Au lendemain de l'abandon du projet d'aéroport, une nouvelle phase délicate s'ouvre à Notre-Dame-des-Landes: l'avenir de la ZAD, dont les occupants se disent prêts à rouvrir les accès mais refusent toute expulsion.
Première urgence: la libération des routes traversant la zone de Notre-Dame-des-Landes, signe d'un début de retour à la normalisation de la ZAD et à l'État de droit.
Le Premier ministre Édouard Philippe a sommé mercredi les opposants de rendre les routes bloquées "à la libre circulation de tous", faute de quoi les forces de l'ordre "procéderont aux opérations nécessaires". Le ministre de l'Intérieur, Gérard Collomb, a demandé jeudi matin que ce soit fait "d'ici la fin de la semaine prochaine".
Le mouvement anti-aéroport dans son ensemble s'est engagé mercredi "à y répondre lui-même", mais avec du temps et pas sous la contrainte policière. En périphérie de la ZAD, les forces de l'ordre restaient discrètes jeudi matin, effectuant des contrôles routiers à des points clés afin d'éviter notamment l'introduction sur le site de matières dangereuses.
Sur les trois routes traversant la zone, une pose problème: la D281, dite aussi "route des chicanes", obstruée depuis cinq ans de divers obstacles (pneus, épaves de véhicules, barricades en tous genres) et "gardée" quasiment en permanence depuis des cabanes et miradors. Sa libération fait débat depuis de longs mois au sein du mouvement anti-aéroport.
"Il n'y a pas de position unanime sur la ZAD à ce sujet", expliquait mercredi Marcel Thébault, agriculteur installé à Notre-Dame-des-Landes depuis 1999.
Pour Jean-Paul Naud, maire (sans étiquette) de Notre-Dame-des-Landes, l'idéal est de pouvoir "la rouvrir sans l'intervention des forces de l'ordre".
- Le devenir des terres -
Les discussions s'annoncent plus longues sur le devenir des terres de la zone, notamment sur les "5/600 hectares" selon le maire (sur 1.650), où les zadistes ont lancé des projets agricoles.
Le ministre de l'Agriculture, Stéphane Travert, a proposé jeudi sur Sud Radio d'assigner ces terres à la production de produits bio ou sous signes de qualité pour alimenter la restauration collective régionale.
Les occupants de la ZAD se disent "prêts à négocier" avec l'État sur le futur projet de territoire agricole, mais ont répondu à l'ultimatum d'Édouard Philippe, qui a donné jusqu'au 30 mars pour évacuer les lieux, par un "refus de toute expulsion".
"On va se battre pour que tout le monde puisse rester ici et on va continuer à construire nos vies ici", affirme une occupante de longue date de la ZAD tandis que d'autres zadistes annonçaient dès mercredi soir leur départ "vers d'autres luttes", avant le printemps.
"Un beau projet se dessine pour la ZAD (...) Pour nous, le Larzac, où l'État restant propriétaire a cédé des sortes de baux à long terme à une société civile qui gère le foncier, est un exemple à suivre.

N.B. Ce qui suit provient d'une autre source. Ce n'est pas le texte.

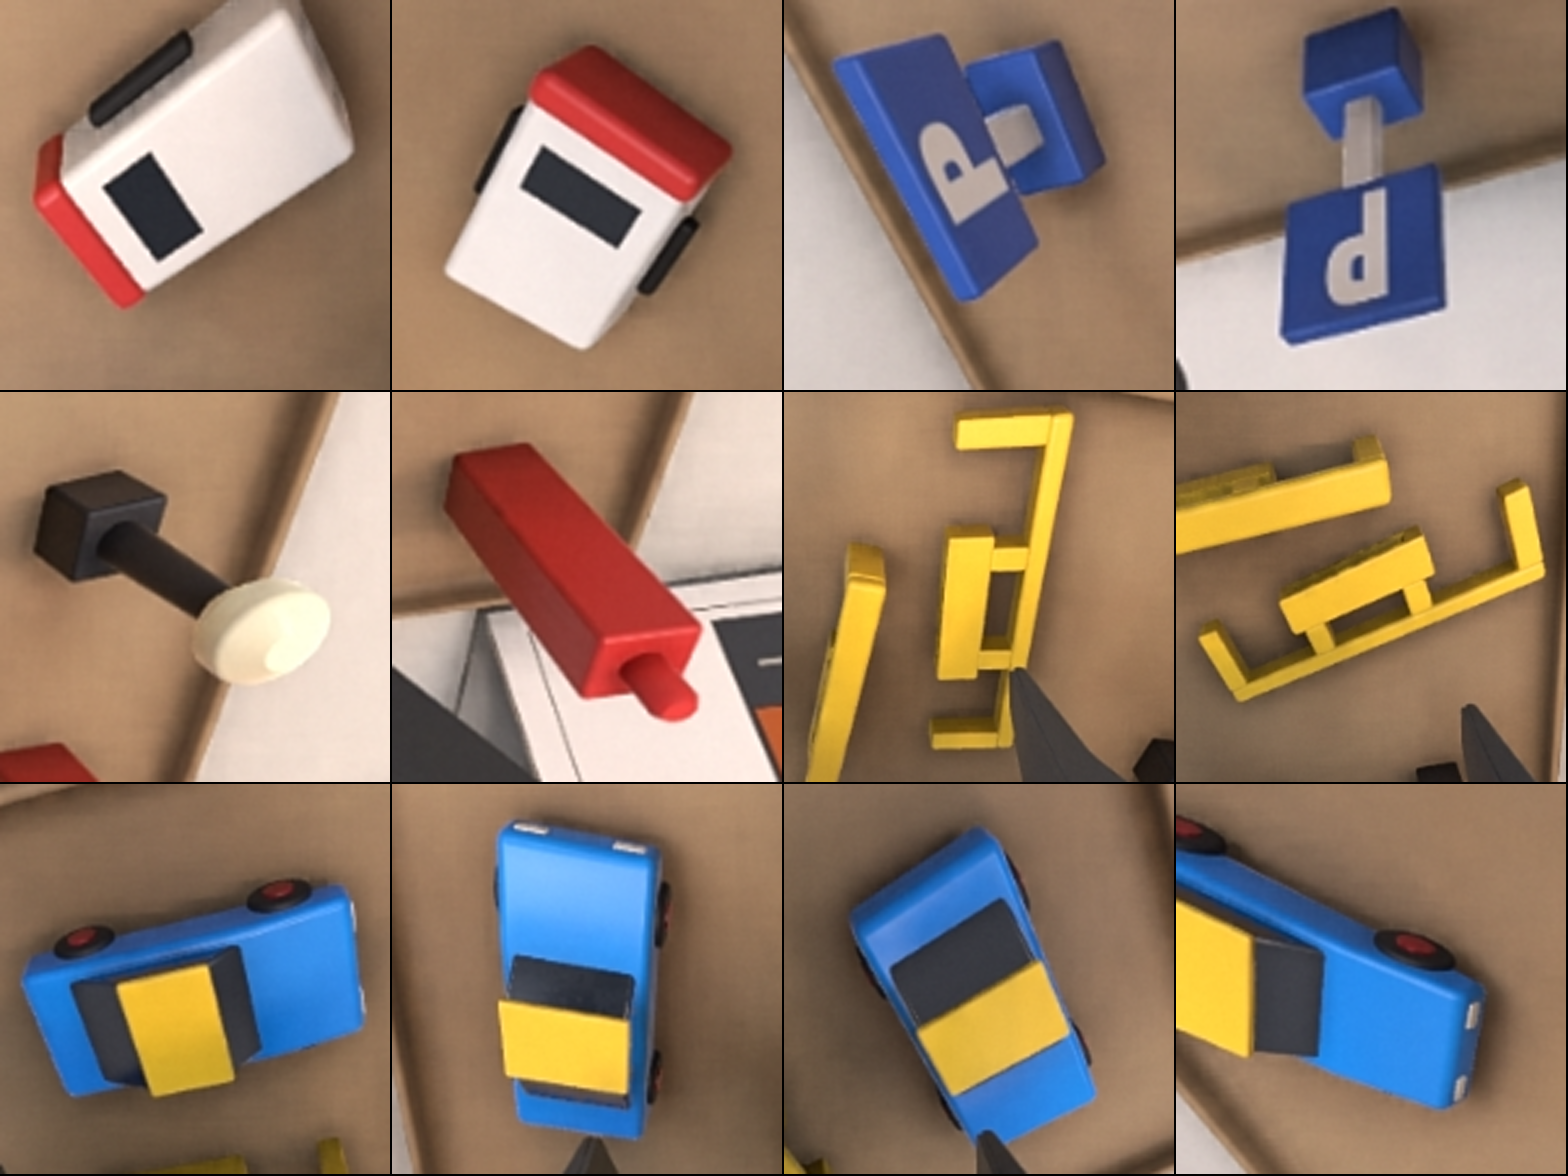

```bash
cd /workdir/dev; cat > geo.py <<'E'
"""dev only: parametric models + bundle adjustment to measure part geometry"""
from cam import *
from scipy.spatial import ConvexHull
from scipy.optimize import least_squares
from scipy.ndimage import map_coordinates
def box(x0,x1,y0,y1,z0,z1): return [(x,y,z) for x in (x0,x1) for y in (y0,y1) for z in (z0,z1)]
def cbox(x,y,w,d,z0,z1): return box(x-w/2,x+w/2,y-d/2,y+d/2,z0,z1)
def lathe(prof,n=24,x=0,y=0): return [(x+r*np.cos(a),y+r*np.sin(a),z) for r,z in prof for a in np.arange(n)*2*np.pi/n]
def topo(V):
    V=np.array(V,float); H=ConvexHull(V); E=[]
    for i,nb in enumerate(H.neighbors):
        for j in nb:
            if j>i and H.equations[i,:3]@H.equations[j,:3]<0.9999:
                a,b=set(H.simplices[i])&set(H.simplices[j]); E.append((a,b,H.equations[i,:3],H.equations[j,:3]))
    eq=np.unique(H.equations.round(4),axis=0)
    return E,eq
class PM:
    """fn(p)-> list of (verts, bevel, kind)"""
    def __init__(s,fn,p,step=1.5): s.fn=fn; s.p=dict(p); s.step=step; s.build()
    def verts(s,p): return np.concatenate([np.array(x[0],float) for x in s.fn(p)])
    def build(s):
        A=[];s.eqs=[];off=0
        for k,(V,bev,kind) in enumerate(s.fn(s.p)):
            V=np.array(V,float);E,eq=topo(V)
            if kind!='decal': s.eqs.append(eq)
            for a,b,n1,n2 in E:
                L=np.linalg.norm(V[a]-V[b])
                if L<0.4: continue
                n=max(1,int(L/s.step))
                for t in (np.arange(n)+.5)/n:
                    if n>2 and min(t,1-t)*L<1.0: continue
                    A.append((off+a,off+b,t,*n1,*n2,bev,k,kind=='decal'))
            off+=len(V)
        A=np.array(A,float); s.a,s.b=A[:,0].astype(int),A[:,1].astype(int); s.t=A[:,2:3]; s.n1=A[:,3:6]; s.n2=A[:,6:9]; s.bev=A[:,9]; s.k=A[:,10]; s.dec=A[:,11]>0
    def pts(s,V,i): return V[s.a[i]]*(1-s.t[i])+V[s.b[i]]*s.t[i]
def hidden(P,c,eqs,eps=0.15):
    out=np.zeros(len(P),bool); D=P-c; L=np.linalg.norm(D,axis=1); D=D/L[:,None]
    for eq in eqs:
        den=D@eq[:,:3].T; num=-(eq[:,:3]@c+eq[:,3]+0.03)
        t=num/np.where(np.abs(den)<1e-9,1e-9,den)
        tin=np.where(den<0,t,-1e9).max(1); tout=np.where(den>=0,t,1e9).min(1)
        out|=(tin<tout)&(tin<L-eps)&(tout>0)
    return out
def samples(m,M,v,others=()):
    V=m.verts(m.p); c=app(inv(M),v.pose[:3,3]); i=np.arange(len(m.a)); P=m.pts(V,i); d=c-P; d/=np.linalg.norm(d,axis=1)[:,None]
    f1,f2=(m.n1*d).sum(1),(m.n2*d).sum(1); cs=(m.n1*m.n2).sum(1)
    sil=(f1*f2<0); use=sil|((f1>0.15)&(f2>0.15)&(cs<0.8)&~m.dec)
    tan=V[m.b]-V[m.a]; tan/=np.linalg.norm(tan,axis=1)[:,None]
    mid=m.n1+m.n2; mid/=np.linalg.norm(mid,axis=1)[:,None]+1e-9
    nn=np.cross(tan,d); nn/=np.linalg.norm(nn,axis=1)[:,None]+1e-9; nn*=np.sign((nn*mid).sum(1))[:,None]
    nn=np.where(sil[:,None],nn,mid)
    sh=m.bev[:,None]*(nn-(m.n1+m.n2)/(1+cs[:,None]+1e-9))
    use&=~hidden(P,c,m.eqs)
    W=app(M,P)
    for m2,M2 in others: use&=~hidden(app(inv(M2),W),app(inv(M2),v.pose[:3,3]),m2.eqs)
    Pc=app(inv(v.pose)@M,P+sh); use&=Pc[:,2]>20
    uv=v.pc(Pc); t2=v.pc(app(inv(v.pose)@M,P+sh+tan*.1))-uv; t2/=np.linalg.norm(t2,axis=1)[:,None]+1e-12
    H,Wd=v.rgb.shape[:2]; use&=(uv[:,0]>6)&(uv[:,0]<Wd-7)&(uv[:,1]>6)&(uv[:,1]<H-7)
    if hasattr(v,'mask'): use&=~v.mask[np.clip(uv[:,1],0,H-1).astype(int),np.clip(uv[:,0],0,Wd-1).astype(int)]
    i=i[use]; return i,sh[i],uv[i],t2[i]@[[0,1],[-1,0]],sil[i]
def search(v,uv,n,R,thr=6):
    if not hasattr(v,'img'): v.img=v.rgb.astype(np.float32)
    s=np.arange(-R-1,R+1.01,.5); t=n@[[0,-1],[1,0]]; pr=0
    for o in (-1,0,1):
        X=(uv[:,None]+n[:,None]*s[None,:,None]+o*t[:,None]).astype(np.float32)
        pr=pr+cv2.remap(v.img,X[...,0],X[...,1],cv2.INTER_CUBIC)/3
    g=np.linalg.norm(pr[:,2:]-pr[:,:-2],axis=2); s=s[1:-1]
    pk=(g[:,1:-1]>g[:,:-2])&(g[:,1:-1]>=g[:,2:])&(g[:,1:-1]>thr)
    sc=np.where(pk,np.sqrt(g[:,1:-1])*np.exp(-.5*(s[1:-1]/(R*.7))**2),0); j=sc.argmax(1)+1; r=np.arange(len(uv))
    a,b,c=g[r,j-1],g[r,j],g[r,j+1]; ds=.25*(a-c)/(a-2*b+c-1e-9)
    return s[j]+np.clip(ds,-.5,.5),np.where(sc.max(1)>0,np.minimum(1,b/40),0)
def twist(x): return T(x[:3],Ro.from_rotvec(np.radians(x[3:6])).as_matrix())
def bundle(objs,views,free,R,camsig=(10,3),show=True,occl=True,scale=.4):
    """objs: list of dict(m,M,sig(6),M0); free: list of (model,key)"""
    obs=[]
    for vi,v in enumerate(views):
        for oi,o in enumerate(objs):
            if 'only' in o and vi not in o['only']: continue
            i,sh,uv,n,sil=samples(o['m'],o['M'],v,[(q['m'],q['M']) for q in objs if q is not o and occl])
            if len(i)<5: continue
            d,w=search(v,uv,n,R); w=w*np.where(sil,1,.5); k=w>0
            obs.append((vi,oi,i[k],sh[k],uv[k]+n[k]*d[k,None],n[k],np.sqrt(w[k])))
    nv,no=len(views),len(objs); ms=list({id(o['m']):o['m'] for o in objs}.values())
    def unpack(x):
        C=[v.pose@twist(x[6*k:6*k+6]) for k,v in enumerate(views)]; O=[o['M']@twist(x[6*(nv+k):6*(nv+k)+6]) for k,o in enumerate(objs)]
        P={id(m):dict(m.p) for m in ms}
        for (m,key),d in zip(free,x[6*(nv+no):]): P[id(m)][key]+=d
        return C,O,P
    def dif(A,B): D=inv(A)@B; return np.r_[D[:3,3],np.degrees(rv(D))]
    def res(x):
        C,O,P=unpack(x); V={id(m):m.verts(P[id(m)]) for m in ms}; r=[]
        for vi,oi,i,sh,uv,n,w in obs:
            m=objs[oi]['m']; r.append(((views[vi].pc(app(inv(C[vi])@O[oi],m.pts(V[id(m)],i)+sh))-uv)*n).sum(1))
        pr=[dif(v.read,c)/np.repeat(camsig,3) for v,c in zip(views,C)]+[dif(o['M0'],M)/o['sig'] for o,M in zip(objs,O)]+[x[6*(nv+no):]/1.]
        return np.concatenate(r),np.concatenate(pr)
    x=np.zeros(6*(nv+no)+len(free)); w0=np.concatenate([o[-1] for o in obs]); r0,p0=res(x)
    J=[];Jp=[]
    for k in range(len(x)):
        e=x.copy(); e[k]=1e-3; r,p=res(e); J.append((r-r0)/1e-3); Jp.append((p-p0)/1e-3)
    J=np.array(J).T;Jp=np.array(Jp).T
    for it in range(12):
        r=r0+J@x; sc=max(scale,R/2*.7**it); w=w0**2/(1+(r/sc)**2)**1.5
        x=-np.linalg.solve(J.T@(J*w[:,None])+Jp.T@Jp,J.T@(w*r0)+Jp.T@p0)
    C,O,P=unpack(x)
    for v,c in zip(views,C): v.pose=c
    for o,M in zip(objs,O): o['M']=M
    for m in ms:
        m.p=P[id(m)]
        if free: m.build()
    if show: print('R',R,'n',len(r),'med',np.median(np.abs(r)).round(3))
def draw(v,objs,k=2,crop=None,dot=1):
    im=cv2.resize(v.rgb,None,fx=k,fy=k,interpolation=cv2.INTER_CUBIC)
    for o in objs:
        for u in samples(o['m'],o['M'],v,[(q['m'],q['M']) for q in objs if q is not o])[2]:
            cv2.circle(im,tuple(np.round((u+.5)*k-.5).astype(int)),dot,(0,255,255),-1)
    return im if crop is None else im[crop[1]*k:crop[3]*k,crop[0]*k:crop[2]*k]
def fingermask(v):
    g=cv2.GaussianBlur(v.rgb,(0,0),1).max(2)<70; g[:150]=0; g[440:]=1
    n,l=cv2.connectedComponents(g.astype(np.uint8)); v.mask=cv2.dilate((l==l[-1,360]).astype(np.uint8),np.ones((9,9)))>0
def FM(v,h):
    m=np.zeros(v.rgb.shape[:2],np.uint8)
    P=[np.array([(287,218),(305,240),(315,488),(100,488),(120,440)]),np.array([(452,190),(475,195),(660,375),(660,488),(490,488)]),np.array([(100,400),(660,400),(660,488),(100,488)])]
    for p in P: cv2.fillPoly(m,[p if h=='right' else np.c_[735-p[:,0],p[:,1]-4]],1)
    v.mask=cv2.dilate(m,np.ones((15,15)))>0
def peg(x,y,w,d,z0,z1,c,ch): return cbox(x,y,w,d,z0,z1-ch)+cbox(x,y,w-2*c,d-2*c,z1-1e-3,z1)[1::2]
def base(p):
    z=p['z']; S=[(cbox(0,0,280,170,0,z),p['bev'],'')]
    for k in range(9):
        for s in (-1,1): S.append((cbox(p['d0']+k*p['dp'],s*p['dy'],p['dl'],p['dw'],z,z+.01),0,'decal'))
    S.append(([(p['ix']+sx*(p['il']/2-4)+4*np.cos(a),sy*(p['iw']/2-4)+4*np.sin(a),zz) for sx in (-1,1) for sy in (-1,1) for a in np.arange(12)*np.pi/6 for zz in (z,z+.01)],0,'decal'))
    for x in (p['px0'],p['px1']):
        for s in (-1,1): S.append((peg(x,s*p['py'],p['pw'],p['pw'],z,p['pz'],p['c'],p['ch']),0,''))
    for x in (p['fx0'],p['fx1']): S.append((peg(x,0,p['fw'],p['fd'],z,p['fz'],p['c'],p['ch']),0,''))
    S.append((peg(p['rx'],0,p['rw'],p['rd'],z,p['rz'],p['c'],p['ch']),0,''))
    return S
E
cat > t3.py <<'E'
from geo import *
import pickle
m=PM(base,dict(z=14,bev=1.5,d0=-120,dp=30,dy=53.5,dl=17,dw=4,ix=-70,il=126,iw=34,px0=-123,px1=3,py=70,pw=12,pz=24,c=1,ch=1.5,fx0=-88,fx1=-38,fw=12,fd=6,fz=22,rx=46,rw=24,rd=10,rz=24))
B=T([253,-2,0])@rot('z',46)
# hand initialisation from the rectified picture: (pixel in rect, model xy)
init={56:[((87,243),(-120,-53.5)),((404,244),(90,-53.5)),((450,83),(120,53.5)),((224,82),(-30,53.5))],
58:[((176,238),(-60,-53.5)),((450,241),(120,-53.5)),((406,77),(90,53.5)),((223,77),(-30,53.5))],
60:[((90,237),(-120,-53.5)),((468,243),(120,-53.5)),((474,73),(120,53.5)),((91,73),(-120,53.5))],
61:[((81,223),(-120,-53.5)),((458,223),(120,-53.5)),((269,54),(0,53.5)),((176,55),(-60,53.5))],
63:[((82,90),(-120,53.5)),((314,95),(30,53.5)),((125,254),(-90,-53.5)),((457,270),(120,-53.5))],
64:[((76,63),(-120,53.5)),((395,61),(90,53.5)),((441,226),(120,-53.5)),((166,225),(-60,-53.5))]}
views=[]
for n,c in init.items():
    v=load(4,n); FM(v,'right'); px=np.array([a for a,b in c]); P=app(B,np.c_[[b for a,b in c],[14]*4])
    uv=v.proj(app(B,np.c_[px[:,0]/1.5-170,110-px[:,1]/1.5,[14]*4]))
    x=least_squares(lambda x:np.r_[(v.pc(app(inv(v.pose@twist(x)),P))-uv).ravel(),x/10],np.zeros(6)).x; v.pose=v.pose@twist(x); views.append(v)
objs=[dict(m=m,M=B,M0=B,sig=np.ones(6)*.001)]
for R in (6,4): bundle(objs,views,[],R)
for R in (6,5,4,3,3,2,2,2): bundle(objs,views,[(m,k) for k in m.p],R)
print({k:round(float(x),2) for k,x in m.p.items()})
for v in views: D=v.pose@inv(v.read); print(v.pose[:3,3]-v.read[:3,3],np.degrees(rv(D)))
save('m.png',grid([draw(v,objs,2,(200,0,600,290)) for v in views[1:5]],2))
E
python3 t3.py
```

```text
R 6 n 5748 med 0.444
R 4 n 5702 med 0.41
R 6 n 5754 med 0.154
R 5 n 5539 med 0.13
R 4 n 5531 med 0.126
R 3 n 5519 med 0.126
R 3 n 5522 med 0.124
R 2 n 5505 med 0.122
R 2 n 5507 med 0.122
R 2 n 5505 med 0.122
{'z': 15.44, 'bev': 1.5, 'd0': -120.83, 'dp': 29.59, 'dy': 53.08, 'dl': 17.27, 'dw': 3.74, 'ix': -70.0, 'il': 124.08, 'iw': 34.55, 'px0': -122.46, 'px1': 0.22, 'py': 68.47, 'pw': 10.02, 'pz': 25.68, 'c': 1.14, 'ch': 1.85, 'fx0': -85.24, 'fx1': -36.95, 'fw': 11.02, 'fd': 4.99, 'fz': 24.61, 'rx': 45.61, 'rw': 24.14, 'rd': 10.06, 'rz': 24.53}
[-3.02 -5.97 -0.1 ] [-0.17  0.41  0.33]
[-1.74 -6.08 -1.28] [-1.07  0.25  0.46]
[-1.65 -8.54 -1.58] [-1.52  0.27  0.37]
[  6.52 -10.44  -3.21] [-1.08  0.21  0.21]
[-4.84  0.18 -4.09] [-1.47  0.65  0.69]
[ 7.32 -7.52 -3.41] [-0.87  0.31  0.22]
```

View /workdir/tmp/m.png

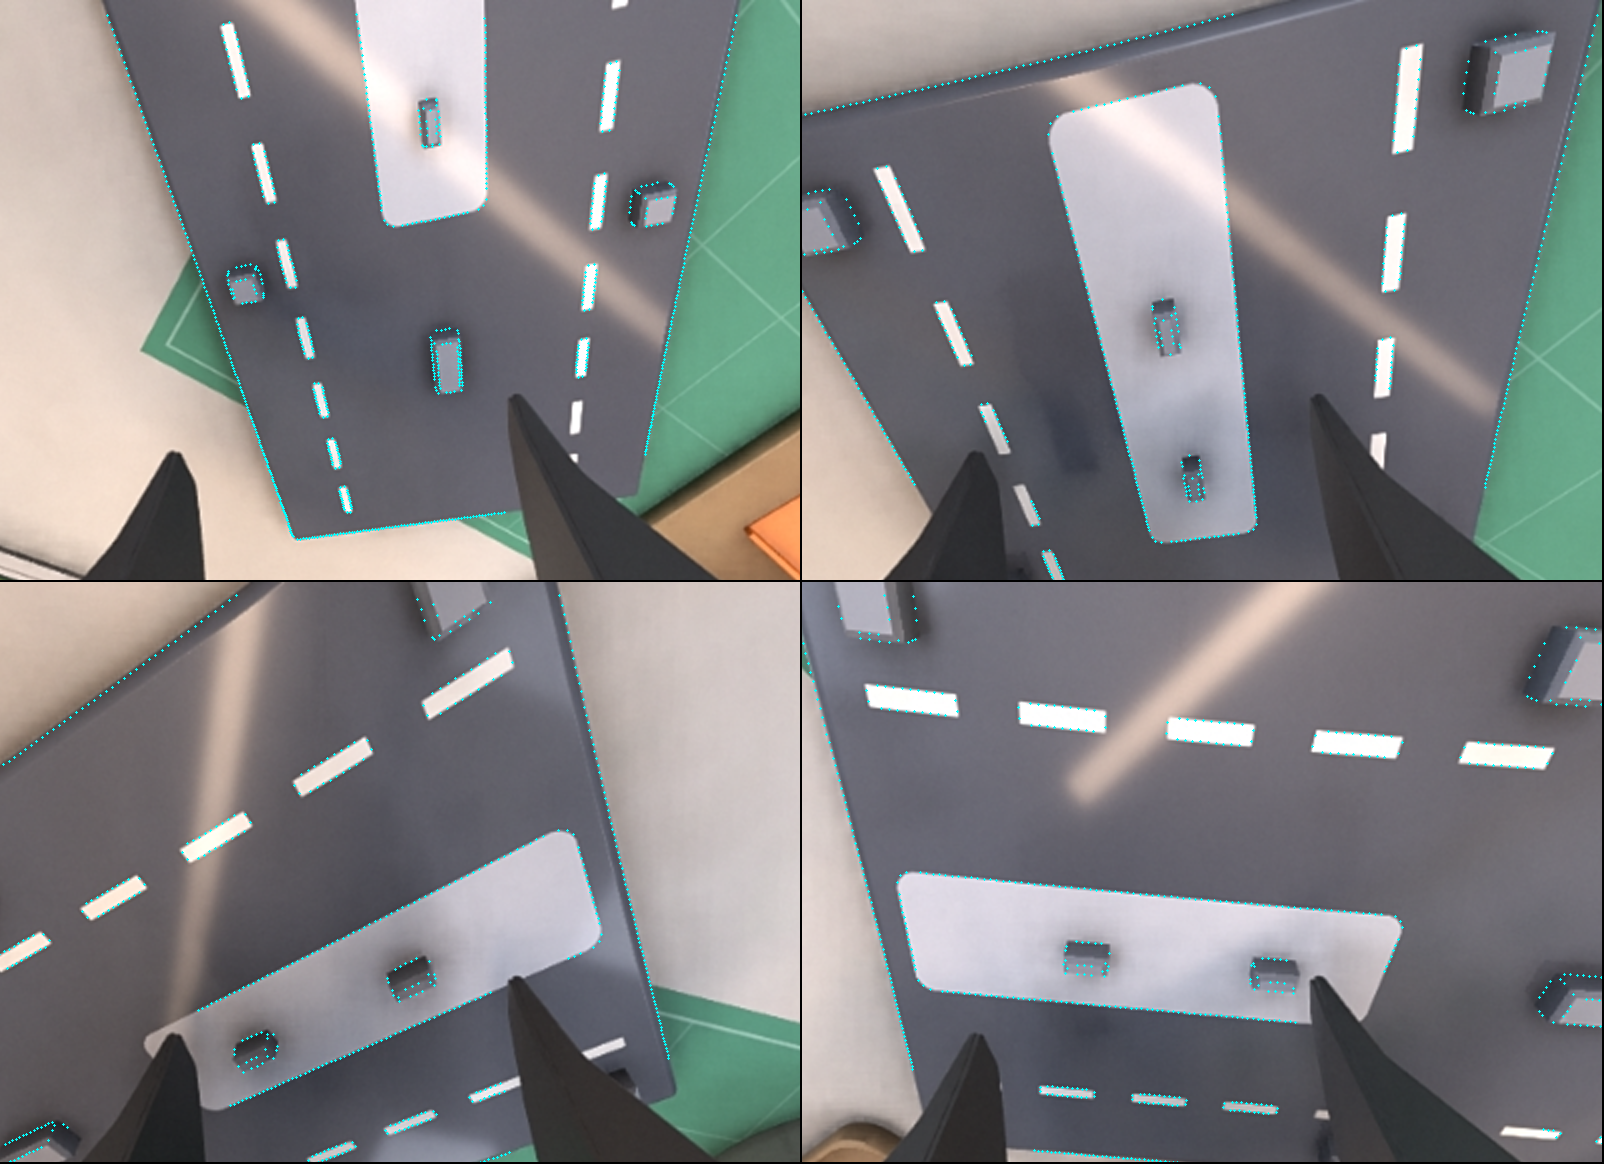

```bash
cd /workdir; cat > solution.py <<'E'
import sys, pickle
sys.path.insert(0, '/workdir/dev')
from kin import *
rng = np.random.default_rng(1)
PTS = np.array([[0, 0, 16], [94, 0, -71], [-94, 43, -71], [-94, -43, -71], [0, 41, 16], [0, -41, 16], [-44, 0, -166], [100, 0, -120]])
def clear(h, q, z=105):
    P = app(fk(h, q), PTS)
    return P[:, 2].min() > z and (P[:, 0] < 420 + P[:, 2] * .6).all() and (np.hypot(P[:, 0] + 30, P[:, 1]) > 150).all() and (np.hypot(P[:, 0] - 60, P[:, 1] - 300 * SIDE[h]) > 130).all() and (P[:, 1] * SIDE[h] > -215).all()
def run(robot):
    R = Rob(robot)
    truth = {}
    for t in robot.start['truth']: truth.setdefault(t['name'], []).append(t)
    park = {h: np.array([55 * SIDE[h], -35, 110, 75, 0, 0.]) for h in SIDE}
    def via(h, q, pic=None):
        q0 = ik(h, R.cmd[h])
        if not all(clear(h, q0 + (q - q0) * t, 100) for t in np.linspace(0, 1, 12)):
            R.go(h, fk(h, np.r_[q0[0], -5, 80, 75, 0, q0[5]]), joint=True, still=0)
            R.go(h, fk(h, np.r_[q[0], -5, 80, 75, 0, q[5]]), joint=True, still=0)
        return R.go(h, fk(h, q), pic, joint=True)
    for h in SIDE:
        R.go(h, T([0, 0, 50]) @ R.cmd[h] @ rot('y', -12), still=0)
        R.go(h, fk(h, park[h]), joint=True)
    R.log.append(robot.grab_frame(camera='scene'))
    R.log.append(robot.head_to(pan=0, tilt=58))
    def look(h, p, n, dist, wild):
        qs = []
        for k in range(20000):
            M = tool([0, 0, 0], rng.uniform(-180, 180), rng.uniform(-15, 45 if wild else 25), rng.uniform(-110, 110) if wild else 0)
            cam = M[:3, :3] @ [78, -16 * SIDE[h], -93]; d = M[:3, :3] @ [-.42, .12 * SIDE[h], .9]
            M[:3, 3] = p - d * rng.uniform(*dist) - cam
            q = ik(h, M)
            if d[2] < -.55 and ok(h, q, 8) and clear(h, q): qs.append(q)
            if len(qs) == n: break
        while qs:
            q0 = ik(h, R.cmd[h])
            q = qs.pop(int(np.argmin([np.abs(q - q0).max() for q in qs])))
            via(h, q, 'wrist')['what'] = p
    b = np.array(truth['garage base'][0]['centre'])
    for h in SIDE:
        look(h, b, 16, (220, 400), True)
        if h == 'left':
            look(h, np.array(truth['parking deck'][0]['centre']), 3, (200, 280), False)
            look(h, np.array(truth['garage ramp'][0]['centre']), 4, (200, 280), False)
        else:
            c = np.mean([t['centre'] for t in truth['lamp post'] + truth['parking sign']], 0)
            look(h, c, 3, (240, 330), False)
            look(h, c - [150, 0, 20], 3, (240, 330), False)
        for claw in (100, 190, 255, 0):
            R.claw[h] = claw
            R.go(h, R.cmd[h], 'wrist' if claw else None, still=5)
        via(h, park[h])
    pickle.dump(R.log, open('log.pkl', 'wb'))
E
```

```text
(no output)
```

Ce qui nous importe n'est pas la propriété des terres mais leur usage", a souligné à Paris lors d'une conférence de presse des associations Cécile Muret, secrétaire nationale de la Confédération Paysanne, fer de lance de la contestation anti-aéroport.
Les négociations ont déjà commencé, en se basant sur un document en six points signé par 22 organisations qui appellent à un rassemblement "le 10 février" dans le bocage.
"Six installations se sont faites récemment sur la zone et l'enjeu est de (...) répondre à tous les néo-ruraux qui ont des projets pour la faire vivre", a souligné Raphaël Bellanger, du FADEAR (réseau d'accompagnement et de formation).
Enfin, après l'abandon du projet, les discussions ont commencé avec le groupe Vinci qui devait construire l'aéroport de Notre-Dame-des-Landes. Le PDG du groupe, Xavier Huillard, devait être reçu jeudi en fin de journée par le ministre des Finances, Bruno Le Maire, et la ministre des Transports, Élisabeth Borne.
Mme Borne doit "regarder avec lui comment nous pouvons réduire le coût de cette opération pour le contribuable", a précisé M. Le Maire, "L'objectif étant évidemment que le coût soit le plus réduit possible".